If there is no explicit law governing access to a minor’s
health records, the covered entity may provide or deny access based
on the discretion of a licensed health care professional if such
discretion is permitted by state or other law. This change is consistent
with 42 CFR Part 2, which defers to state law regarding a minor’s
rights.
Research
Another significant change in the Privacy Rule is the modification
of several provisions governing research. These changes make the
research provisions more consistent with the “Common Rule”
governing federally funded research, including the requirements
related to an IRB or Privacy Board waiver of authorization. A researcher
is now permitted to use a single combined form to obtain informed
consent for the research and authorization for uses and disclosures
of PHI in connection with the research. Pursuant to 42 CFR Part
2, patient identifying research may be disclosed for the purpose
of conducting research if the recipient is qualified to conduct
the research, has a protocol with specific protections identified
in the regulations and has had the protocol reviewed by three or
more individuals who are independent of the research project.
Limited Data Set
The creation and dissemination of a limited data set (one that
does not include directly identifiable information) for research,
public health, and health care operations is permitted. The recipient
of the limited data set must agree, in a written data use agreement,
that it will use the data set only for the purposes for which it
was given, that it will ensure the security of the data and it will
not identify the information or use it to contact any individual.

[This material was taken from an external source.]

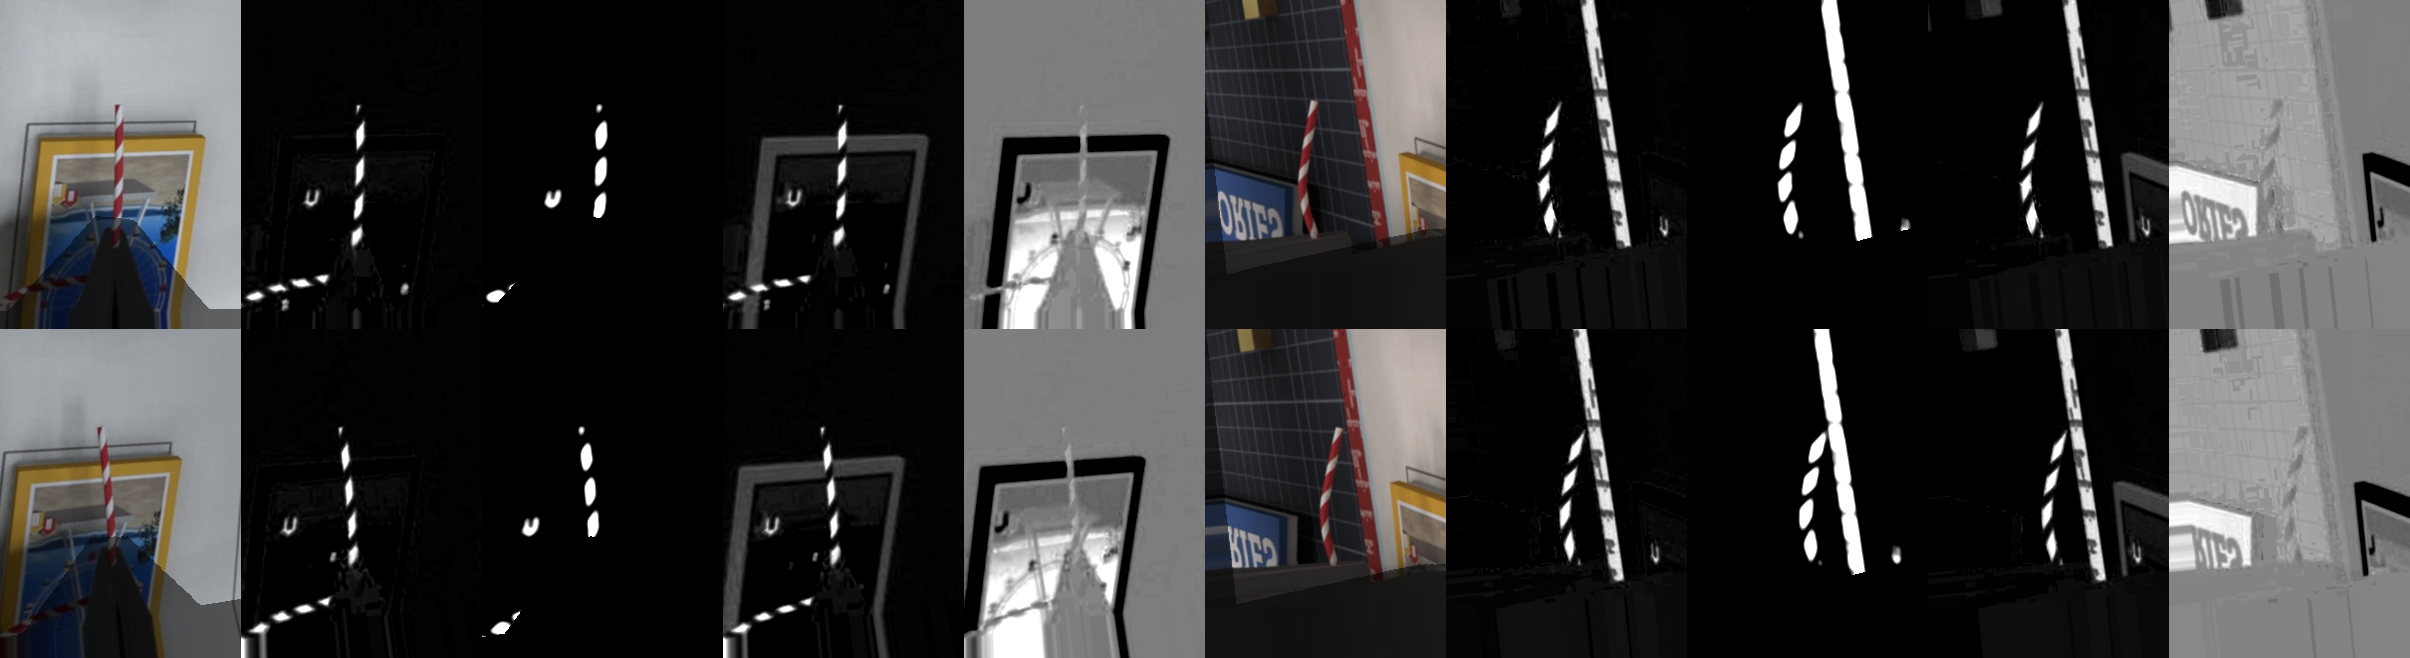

This would also be consistent with 42 CFR Part 2.
Hybrid Entities
Any covered entity that performs both covered and non-covered functions
can elect to be a hybrid entity regardless of whether the covered
functions represent the entity’s primary function, a substantial
function or even a small portion of the entity’s activities.
To be considered a hybrid entity, the covered entity must designate
its health care components. If a covered entity does not designate
any health care components, the entire entity would be considered
a covered entity and subject to the Privacy Rule. The final modifications
provide the entity additional discretion in designating its health
care components.
Employers
The final modifications make clear that employment records maintained
by a covered entity in its capacity as an employer are not PHI.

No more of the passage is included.